Durante unos instantes, los dos hombres guardaron silencio. Al fin, Satterthwaite preguntó:

—¿Quién supone usted que fue?

—¡Por Dios, Satterthwaite! ¿Cómo voy a saberlo?

—Así que no lo sabe. Pensé que tal vez tendría usted alguna idea, aunque fuese estrafalaria, alguna sospecha.

—Pues no la tengo. —Se quedó pensativo unos instantes y luego continuó—: Cuando lo pienso detenidamente, creo que ninguno de ellos ha podido cometer ese crimen.

—Me imagino que su teoría es cierta. Debemos descartar a algunas personas definitivamente: la señora Babbington, usted, yo y Manders.

—¿Manders?

—Su entrada en escena fue accidental. No había sido invitado ni se le esperaba, lo que le descarta por completo del círculo de sospechosos.

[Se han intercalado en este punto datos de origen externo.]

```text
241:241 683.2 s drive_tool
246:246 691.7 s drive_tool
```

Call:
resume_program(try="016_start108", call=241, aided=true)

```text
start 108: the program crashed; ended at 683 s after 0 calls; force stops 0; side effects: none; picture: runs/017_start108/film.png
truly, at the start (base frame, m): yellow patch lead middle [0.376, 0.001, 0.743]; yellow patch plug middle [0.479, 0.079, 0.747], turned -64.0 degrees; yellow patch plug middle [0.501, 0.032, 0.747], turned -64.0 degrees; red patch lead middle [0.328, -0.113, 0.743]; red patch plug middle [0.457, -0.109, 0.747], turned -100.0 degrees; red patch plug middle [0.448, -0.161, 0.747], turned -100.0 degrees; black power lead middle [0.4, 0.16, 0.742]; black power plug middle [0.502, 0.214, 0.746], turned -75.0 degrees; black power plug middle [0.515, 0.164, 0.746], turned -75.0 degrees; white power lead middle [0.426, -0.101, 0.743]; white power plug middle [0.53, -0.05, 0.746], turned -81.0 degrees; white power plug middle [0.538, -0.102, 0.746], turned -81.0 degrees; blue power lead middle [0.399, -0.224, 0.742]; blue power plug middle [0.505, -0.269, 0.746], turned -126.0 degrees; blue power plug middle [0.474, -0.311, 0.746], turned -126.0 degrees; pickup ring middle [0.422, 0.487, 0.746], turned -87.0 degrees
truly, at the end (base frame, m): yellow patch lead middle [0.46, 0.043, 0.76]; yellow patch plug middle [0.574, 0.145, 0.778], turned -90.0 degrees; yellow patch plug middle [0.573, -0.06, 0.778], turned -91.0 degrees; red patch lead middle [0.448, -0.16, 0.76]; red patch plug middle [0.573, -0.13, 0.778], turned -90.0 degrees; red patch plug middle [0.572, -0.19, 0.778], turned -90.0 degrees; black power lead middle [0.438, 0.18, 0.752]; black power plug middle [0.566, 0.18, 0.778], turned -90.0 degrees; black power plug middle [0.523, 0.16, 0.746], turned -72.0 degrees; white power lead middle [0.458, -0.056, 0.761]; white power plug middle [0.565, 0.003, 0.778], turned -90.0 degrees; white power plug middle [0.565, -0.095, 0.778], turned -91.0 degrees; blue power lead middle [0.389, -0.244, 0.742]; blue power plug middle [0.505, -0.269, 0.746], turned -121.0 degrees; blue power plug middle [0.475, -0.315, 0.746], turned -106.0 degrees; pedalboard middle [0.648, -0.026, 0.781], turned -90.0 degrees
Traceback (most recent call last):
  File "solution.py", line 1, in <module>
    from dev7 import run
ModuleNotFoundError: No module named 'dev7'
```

—También debemos excluir a aquella escritora: Anthony Astor.

—No, esa señorita estaba allí. Es la que se llama Muriel Wills, de Tooting.

—¡Es verdad! Me había olvidado de que se llamaba Wills.

Guardó silencio unos instantes. Satterthwaite era bastante bueno leyendo los pensamientos de la gente. Calibró con mucha precisión lo que estaba pasando por la mente del actor. Cuando éste volvió a hablar, el señor Satterthwaite se congratuló.

—Me parece que tiene usted razón, Satterthwaite. No creo que sir Bartholomew sospechara de nadie en particular, aunque lady Mary y Egg estaban allí. Quizá quiso representar una reconstrucción de la primera muerte. Quizá sospechaba de alguien y quiso que hubiese otros testigos para confirmarlo o algo por el estilo.